Обойдя всех своих арендаторов, мадам возвращалась в замок, высоко неся голову, надменная и неприступная, а сзади брел Рене, озабоченно потряхивая кошельком, словно еще надеясь услышать в нем звон.
Бернар видел, что глаза мадам из-под строгих бровей светились кротко и тепло. Он слышал, как арендаторы, с некоторым страхом глядя ей вслед, молились о здоровье сеньоры. Да, она была одна такая на всю провинцию…
Иногда она выходила с сыном на крытую галерею.
— Сын мой, вы лечите хромых собак и бережете старых кляч, — говорила она ему. — Это хорошо. Но посмотрите вокруг… — взмахом рукава мадам обводила горизонт. — Гам живут ваши бедные подданные. Кроме вас, в целом мире у них нет заступника! Ваше происхождение от дворян де Талязак Байюс из дома баронов Фуа Кандаль, баронов Меритен, Лягор и Гейрос, а также от виконтов де Пудан, де Пейре-Труавиль и де Мон-Реаль Монэн обязывает вас, как человека чести, быть их постоянным защитником и покровителем…
— А король? — спрашивал Бернар.
Легкая улыбка появлялась на лице матери. Осенив себя крестом, она говорила:
— Благослови его бог. Но король — всего лишь французский дворянин не более знатный, чем вы, мой сын. Не забывайте, что в свое время наша земля могла вообще предпочесть власть английской короны. Если в Париже об этом забывают, тем хуже для Парижа.
И Бернар рос в убеждении, что он равен королю, что он — отец своих подданных. Пожалуй, он и впрямь был очарован, точь-в-точь как герои незатейливых баллад, распеваемых в местечке. Песенное очарование родного края глубоко проникло в него вместе с наивными напевами и легендами, с прелестью пронизанных солнцем зеленых холмов, с ласковым шепотом угасающей матери.
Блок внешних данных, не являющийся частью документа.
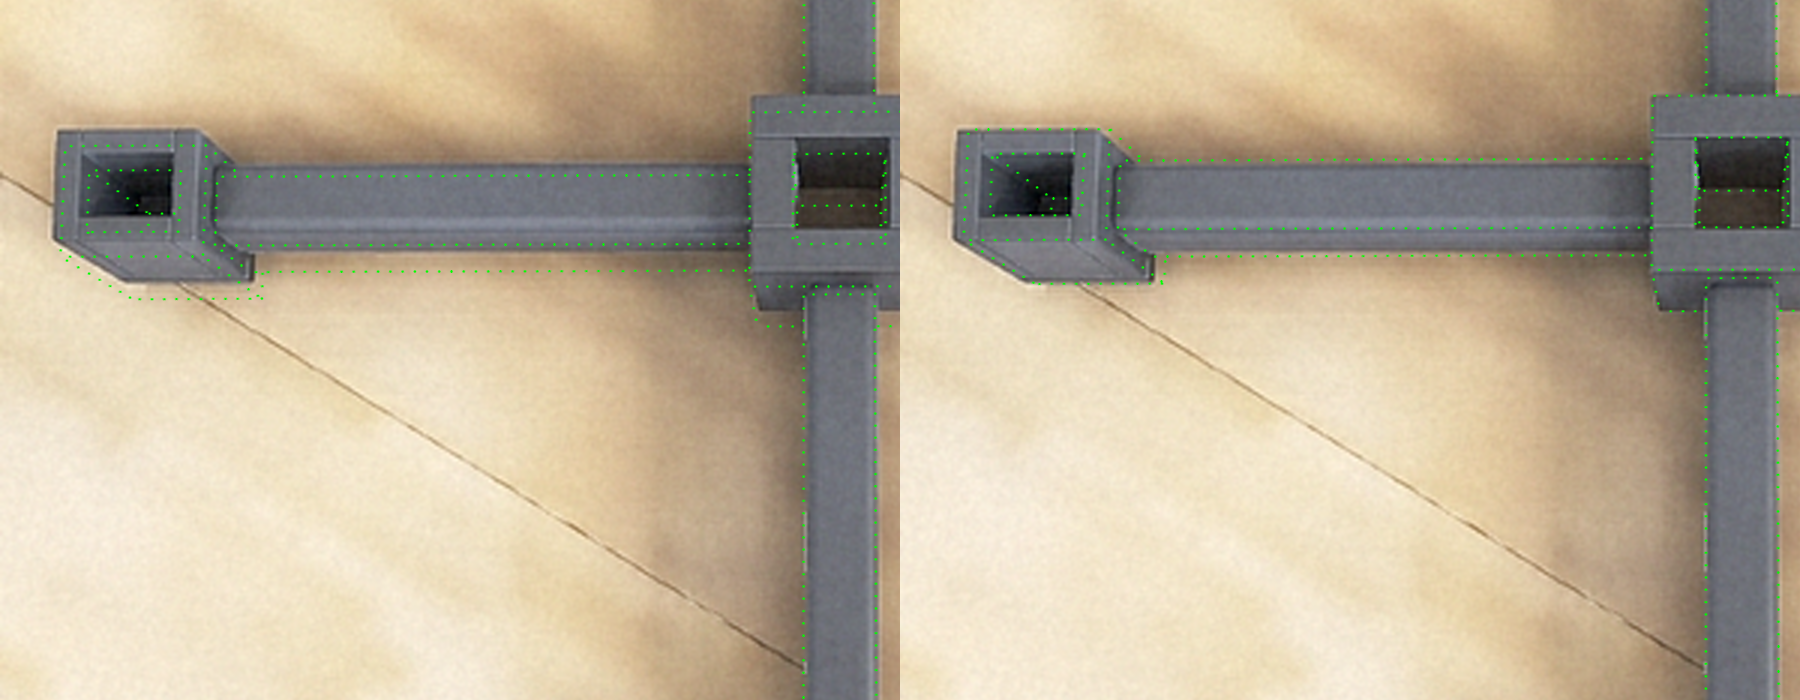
Пленительная ясность заветов древней доблести: будь честен, учтив и храбр и всякому злу отвечай ударом шпаги! — казалась ему самоочевидной и вечно торжествующей, а жизнь — веселой и честной игрой. Пусть жарко и ты устал — наградой послужит глоток ключевой воды и постель из травы; будь удачлив и меток — услышишь краткую похвалу Рене, ну, а коли вовремя не пригнешься в седле, то хлестнет тебя веткой — и поделом!
Так и рос он, мальчик из старинного гасконского рода, не зная ни скуки, ни злобы, ни унынья.
Однажды сломленная приступом недуга мадам слегла. Рене, явившись к ней в спальню, сообщил:
— В деревне сборщики, мадам.
Бернар, стоявший у постели, заметил, как выпрямилась больная, как покрылось пятнами ее лицо. Она сказала:
— Жанетта, одень меня.
И, опираясь на плечо сына, вышла из замка. Возле дома Годаров собралось полдеревни, кричали домашние, галдели соседки, мычала корова, которую за веревку тащили из хлева солдаты. Сборщик налогов — кабатчик Тома из этого же прихода, размахивая какой-то бумагой, божился, что вытрясет из Годаров недоимку, не то сам должен сесть в кутузку. Старуха Годар поносила его бранью на наваррском наречии, ее старшая дочь выла как волчица, цепляясь за сундук со своим приданым, солдаты, хохоча и дурачась, выкидывали из него пестрые тряпки. В стороне, пощипывая усы, стоял офицер-швейцарец.